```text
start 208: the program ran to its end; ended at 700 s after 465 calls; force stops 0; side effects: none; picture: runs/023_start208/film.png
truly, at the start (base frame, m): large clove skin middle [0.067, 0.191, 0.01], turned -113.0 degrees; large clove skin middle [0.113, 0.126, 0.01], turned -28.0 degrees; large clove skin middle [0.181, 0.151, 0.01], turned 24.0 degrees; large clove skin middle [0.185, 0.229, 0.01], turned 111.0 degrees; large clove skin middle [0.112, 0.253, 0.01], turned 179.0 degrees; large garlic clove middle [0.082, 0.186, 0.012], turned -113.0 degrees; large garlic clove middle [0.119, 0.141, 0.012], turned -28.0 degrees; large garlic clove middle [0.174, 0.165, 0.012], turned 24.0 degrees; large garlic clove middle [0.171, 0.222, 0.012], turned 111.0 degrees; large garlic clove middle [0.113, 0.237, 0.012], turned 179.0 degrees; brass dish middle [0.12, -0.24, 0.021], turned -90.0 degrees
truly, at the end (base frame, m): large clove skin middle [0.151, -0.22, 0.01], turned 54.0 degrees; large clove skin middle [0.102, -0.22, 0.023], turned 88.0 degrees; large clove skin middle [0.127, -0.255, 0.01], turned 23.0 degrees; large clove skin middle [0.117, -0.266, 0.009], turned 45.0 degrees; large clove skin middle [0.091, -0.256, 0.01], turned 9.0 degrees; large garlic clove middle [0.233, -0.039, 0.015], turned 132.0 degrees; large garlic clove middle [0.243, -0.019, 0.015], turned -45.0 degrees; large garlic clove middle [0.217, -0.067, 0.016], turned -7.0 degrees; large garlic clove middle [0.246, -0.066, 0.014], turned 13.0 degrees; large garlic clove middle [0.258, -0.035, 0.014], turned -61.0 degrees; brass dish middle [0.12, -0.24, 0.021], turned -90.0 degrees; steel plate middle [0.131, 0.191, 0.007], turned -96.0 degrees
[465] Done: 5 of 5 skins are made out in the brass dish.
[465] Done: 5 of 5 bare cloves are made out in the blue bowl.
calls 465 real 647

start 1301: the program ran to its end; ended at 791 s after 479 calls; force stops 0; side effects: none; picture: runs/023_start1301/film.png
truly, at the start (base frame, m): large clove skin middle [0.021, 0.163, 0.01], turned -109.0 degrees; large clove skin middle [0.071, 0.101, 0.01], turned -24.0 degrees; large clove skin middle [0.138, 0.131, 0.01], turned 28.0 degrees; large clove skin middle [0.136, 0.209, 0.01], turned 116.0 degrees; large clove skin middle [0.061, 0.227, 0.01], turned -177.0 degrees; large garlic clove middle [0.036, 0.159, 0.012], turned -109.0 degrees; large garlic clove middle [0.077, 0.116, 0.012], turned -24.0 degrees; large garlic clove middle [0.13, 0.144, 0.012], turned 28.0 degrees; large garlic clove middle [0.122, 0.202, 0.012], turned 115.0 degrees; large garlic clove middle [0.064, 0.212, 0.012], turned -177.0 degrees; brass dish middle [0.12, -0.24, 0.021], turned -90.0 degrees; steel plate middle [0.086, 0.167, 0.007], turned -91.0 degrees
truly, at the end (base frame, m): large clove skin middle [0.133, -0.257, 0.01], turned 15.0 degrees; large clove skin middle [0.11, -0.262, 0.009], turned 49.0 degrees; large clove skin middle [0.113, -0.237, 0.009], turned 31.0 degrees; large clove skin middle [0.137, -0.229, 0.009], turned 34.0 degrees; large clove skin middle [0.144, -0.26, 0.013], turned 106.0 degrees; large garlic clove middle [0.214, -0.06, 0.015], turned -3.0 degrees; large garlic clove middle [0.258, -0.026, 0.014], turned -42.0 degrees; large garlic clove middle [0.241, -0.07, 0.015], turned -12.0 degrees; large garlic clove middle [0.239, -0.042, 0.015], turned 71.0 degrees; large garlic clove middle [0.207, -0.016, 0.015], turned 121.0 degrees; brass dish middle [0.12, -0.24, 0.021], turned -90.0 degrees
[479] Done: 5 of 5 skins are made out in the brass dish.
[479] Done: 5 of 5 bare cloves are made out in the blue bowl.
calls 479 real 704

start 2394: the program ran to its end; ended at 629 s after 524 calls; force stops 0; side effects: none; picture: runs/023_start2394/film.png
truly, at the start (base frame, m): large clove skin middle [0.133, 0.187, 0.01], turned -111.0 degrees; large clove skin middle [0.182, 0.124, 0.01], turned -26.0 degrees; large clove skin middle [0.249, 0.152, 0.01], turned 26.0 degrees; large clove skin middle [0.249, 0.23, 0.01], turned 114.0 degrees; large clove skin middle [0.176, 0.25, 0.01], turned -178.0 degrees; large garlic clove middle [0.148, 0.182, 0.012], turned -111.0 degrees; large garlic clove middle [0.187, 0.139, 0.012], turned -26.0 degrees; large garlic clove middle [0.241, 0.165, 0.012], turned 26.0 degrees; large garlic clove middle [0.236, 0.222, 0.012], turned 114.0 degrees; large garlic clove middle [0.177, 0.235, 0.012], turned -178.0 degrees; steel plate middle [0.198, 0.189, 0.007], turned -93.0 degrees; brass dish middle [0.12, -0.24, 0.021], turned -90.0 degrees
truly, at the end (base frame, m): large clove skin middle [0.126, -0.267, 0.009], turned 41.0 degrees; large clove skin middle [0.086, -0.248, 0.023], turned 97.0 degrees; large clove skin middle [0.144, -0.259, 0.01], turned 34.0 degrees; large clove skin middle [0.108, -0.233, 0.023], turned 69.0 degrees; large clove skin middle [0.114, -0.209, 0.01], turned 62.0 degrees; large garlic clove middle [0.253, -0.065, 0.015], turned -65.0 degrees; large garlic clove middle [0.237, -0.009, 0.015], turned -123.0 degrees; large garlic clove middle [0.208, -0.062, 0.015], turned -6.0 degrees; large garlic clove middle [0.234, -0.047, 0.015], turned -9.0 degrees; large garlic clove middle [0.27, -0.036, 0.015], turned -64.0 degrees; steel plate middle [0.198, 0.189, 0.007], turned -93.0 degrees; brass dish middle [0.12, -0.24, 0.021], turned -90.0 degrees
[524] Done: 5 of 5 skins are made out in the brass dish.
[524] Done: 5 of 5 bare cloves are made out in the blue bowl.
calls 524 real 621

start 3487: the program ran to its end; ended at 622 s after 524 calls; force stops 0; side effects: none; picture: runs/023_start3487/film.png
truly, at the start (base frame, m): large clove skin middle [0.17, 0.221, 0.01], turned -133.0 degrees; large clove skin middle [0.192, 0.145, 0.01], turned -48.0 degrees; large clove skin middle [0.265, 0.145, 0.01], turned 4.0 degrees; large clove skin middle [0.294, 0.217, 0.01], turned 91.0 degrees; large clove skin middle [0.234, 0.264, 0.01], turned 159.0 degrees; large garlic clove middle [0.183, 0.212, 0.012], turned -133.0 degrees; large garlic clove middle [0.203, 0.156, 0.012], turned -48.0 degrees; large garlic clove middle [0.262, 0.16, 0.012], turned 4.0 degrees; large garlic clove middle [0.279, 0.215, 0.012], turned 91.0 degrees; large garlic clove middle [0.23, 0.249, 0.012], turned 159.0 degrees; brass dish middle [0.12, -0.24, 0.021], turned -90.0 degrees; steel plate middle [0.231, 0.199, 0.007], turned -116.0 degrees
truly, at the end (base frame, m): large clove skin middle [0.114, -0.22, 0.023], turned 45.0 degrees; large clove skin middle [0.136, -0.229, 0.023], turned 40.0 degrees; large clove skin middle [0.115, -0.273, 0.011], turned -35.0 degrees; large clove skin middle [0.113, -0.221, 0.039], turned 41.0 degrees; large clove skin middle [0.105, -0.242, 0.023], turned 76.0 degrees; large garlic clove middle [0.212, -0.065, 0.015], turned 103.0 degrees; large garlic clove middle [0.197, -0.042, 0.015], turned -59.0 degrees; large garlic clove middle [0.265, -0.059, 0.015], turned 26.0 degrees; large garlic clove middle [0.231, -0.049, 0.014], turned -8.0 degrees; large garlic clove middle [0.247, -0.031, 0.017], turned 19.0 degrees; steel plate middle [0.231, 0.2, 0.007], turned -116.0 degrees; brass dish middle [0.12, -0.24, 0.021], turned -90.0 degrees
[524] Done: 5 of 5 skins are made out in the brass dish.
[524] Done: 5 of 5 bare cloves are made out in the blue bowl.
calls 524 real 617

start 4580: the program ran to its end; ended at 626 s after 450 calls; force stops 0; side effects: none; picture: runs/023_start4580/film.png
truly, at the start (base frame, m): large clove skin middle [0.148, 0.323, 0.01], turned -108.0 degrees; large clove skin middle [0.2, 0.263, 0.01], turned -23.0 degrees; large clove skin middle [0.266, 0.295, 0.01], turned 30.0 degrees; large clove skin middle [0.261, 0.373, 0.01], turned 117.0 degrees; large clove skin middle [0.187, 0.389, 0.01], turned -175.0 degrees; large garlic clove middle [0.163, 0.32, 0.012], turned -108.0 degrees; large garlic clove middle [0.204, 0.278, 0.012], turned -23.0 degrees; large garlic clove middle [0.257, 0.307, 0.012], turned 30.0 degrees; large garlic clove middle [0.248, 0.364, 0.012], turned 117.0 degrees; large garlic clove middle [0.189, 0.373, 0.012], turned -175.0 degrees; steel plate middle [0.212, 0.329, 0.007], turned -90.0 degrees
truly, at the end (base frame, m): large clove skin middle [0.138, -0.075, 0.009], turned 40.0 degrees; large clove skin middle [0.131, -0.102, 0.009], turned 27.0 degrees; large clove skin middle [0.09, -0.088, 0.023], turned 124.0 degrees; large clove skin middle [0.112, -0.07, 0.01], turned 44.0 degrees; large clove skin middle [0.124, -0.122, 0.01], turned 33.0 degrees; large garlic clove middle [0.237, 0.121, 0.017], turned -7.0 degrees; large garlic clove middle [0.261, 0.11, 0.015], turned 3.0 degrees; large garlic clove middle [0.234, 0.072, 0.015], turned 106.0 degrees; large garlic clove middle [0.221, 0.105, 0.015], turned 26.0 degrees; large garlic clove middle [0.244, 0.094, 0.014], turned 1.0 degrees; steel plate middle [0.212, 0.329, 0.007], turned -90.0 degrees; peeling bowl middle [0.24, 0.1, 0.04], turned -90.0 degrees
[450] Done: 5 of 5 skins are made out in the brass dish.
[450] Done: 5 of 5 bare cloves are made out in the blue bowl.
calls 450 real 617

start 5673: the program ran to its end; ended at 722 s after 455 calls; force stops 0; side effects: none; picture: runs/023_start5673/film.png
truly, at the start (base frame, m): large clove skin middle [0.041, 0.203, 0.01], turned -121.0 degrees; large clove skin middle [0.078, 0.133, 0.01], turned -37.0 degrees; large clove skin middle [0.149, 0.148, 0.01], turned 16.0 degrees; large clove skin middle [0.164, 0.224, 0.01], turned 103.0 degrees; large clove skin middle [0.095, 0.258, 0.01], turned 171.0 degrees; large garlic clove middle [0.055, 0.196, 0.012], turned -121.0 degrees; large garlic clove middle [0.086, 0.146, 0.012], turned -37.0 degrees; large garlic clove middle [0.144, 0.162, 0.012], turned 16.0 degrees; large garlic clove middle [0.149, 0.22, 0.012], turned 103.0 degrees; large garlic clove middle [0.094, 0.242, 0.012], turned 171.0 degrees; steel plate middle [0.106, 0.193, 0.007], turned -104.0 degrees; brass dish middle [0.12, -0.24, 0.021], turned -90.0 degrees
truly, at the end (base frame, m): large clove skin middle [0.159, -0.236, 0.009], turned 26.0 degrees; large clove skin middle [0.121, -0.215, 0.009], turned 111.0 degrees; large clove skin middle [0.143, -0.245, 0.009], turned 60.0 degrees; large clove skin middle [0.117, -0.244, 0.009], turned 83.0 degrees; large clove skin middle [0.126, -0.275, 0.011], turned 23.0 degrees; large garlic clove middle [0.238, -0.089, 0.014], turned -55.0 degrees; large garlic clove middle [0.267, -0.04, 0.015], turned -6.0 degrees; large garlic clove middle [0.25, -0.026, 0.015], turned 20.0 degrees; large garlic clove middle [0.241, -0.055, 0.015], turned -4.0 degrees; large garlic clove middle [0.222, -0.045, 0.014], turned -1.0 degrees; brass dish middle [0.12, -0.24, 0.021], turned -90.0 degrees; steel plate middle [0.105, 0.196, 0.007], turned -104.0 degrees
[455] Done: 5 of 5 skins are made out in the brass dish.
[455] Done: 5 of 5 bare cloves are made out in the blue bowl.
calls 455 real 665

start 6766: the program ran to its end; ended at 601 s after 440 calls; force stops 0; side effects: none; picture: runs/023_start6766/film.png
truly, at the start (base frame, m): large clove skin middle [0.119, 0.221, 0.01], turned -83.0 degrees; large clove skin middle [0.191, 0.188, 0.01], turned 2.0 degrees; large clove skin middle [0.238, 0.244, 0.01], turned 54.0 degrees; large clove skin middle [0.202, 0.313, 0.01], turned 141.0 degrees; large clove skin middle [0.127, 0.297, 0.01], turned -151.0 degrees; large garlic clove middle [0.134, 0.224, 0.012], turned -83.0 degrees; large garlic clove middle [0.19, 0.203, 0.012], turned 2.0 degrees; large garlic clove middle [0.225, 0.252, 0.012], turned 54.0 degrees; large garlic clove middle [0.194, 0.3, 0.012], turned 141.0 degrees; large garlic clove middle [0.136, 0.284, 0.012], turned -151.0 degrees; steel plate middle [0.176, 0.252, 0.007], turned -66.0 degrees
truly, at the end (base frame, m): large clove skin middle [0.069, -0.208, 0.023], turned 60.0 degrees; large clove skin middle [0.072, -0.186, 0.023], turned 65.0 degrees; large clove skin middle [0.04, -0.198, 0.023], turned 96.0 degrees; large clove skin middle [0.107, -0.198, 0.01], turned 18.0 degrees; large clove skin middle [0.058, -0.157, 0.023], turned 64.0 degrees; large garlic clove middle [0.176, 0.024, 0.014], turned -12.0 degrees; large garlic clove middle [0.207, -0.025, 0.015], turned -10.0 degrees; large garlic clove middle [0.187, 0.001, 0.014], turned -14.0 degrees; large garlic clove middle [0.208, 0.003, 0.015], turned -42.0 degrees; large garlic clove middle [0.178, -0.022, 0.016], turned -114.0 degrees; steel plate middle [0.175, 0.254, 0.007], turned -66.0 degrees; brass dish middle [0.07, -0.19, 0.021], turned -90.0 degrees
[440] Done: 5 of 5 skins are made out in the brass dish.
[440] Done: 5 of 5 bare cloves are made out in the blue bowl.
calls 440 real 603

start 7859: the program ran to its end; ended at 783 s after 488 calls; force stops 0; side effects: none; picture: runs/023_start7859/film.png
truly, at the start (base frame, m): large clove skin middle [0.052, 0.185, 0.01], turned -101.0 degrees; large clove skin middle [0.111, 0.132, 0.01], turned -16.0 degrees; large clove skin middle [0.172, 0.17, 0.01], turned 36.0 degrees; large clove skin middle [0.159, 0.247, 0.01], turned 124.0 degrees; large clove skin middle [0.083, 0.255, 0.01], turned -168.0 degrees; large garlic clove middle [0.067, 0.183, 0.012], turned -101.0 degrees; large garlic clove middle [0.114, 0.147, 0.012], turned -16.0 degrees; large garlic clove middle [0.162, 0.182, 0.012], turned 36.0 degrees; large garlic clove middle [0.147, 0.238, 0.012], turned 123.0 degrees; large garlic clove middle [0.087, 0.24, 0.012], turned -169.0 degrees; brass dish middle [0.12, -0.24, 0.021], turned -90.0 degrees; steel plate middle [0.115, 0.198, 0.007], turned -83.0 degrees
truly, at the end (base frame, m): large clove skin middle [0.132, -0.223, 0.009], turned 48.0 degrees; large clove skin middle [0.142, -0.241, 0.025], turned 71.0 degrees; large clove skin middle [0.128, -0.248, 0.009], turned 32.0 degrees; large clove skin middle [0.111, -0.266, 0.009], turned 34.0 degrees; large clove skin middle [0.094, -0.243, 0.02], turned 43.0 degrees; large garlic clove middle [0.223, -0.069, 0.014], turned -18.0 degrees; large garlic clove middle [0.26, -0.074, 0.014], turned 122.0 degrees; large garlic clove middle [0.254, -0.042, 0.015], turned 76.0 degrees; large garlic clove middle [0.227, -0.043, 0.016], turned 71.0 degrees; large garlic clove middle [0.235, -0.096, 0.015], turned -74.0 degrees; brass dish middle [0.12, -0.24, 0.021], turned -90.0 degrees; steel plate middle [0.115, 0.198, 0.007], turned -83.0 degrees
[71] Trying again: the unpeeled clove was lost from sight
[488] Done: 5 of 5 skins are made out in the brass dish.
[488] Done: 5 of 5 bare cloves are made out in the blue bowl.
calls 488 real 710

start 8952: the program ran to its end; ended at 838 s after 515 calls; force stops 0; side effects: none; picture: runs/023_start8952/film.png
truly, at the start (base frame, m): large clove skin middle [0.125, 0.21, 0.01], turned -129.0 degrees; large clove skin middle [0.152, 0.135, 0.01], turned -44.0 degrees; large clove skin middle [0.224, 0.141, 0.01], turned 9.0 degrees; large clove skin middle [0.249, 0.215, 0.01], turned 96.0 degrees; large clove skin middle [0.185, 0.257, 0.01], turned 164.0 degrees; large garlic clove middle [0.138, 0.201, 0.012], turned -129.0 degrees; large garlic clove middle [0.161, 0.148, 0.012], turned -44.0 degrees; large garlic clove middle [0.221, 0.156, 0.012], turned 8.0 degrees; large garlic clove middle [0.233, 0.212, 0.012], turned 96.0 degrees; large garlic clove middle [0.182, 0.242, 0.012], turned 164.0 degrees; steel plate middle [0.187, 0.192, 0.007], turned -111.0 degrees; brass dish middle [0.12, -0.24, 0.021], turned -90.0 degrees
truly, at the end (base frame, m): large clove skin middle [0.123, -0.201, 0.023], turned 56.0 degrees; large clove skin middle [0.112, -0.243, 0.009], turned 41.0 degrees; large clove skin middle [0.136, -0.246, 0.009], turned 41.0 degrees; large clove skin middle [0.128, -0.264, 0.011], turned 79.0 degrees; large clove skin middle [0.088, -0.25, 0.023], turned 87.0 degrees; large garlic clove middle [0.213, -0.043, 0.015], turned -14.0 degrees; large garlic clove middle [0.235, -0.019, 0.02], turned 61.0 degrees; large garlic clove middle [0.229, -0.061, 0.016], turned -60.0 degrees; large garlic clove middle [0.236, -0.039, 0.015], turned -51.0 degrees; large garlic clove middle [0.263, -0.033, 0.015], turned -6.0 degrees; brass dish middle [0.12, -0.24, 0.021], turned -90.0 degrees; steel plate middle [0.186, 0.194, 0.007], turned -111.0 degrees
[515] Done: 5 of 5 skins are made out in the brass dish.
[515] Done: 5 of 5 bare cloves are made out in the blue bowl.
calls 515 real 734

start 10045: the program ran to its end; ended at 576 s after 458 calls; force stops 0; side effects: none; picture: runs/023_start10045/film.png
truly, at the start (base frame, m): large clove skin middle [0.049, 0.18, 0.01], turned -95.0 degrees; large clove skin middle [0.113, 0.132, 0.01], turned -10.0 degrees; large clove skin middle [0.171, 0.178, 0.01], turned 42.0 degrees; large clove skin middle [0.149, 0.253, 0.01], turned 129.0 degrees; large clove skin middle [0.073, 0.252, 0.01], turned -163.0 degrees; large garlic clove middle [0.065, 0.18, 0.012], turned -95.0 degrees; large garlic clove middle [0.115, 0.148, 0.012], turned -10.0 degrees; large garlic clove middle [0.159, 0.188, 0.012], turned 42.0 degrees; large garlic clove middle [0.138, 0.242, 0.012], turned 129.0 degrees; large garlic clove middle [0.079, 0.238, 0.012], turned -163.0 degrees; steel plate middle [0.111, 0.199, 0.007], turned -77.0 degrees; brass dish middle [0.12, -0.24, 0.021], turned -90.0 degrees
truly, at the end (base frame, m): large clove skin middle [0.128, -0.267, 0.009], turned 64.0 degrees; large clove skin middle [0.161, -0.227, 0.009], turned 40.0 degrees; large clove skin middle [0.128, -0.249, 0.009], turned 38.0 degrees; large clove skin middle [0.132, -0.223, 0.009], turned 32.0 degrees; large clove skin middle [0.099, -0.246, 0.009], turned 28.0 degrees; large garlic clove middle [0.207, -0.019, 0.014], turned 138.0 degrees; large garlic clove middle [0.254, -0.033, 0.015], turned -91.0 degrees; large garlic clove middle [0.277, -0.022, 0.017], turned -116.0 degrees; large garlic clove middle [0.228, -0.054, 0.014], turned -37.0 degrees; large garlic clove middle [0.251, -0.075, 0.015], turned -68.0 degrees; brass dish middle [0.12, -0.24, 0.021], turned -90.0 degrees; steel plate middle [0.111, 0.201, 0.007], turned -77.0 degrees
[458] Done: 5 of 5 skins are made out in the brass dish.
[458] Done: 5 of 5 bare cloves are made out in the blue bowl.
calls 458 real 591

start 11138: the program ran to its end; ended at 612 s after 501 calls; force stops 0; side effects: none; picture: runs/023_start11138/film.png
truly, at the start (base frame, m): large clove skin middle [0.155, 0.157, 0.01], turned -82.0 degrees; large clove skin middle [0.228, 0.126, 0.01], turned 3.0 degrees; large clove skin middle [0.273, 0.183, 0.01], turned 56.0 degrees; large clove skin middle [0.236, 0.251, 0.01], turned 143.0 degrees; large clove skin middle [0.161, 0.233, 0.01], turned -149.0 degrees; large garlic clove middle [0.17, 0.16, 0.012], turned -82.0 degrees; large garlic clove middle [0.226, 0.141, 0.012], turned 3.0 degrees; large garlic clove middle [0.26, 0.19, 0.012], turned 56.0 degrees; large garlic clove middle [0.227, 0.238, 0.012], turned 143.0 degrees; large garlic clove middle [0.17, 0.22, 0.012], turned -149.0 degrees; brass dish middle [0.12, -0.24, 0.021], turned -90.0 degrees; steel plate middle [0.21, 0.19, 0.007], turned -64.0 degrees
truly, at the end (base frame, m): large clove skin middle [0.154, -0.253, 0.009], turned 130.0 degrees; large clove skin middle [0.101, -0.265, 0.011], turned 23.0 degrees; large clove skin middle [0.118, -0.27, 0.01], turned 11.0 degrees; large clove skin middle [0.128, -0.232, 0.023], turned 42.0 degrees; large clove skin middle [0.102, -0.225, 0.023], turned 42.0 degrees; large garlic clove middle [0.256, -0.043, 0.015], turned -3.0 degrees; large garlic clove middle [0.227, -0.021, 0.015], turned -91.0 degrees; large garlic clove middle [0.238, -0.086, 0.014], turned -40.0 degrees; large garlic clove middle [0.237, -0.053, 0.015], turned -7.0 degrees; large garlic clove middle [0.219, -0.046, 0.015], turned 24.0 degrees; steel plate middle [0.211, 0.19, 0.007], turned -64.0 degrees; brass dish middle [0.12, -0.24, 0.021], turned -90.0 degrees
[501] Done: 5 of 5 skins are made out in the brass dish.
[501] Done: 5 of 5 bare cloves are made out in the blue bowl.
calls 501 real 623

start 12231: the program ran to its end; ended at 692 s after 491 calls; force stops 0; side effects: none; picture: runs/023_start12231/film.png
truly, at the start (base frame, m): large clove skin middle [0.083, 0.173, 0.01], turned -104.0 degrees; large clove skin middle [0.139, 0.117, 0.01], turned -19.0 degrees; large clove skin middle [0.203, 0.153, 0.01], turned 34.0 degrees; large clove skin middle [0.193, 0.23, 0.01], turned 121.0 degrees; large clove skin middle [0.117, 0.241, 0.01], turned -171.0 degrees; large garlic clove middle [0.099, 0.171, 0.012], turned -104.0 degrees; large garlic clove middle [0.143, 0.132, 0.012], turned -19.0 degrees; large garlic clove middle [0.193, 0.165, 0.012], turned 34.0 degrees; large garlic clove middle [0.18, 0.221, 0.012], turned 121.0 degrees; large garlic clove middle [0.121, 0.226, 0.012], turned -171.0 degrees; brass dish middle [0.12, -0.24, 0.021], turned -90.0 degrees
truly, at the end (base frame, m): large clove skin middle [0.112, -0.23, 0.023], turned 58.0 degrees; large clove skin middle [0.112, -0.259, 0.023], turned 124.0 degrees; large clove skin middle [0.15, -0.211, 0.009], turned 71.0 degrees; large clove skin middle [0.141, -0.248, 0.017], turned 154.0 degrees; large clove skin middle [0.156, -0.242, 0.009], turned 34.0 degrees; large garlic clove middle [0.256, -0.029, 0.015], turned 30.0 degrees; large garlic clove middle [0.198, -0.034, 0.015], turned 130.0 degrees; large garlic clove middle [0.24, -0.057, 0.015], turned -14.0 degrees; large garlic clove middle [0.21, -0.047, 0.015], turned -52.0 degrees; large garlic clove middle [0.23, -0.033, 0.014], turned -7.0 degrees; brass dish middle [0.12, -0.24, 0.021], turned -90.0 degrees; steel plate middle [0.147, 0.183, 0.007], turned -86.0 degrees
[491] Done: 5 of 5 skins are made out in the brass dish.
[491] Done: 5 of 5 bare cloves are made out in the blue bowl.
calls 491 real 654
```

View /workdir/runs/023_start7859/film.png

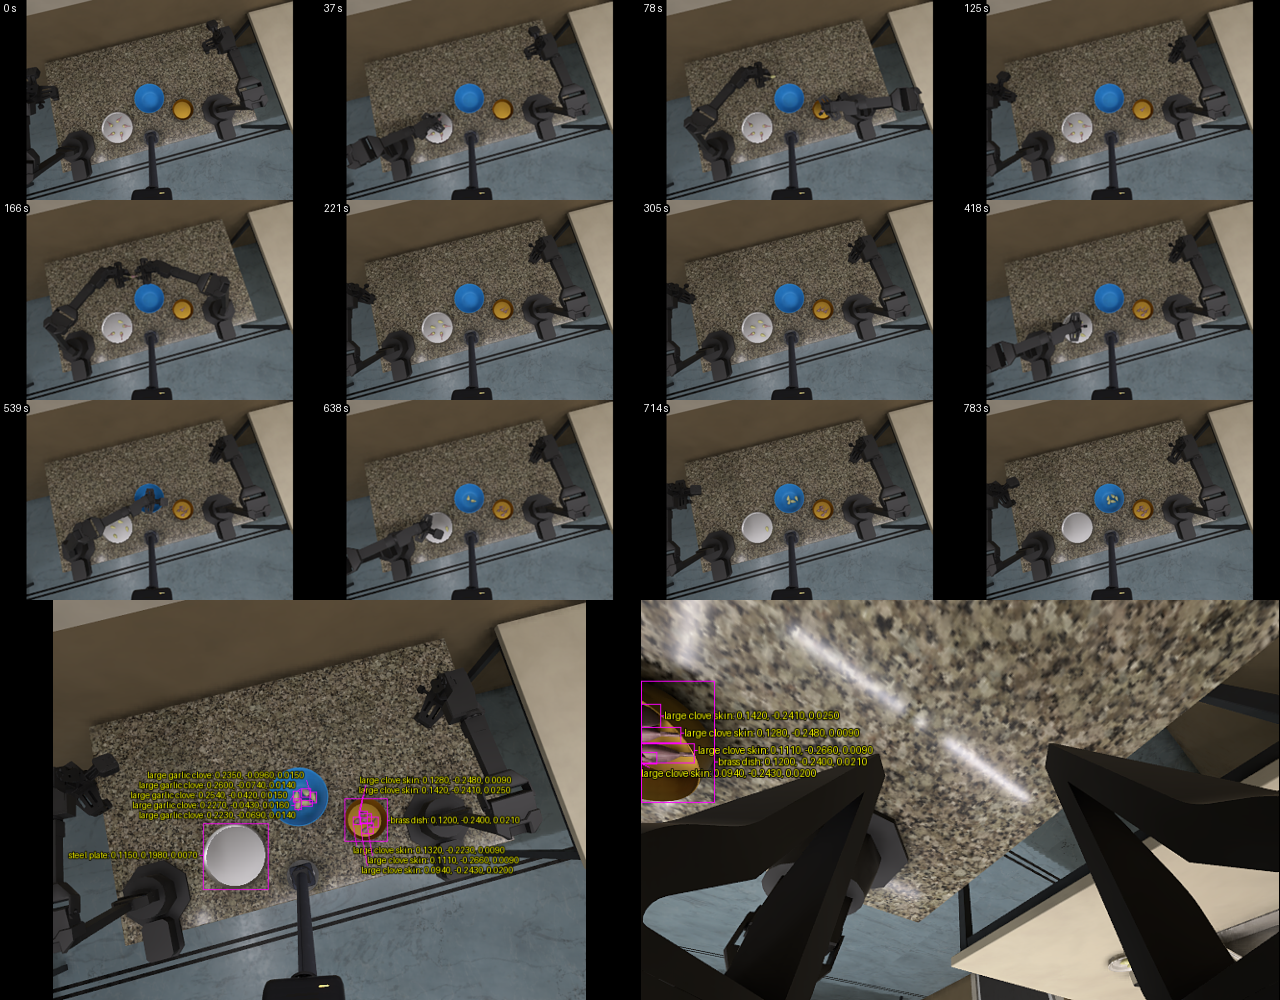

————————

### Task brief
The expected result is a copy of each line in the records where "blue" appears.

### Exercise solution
[465] Done: 5 of 5 bare cloves are made out in the blue bowl.
[479] Done: 5 of 5 bare cloves are made out in the blue bowl.
[524] Done: 5 of 5 bare cloves are made out in the blue bowl.
[524] Done: 5 of 5 bare cloves are made out in the blue bowl.
[450] Done: 5 of 5 bare cloves are made out in the blue bowl.
[455] Done: 5 of 5 bare cloves are made out in the blue bowl.
[440] Done: 5 of 5 bare cloves are made out in the blue bowl.
[488] Done: 5 of 5 bare cloves are made out in the blue bowl.
[515] Done: 5 of 5 bare cloves are made out in the blue bowl.
[458] Done: 5 of 5 bare cloves are made out in the blue bowl.
[501] Done: 5 of 5 bare cloves are made out in the blue bowl.
[491] Done: 5 of 5 bare cloves are made out in the blue bowl.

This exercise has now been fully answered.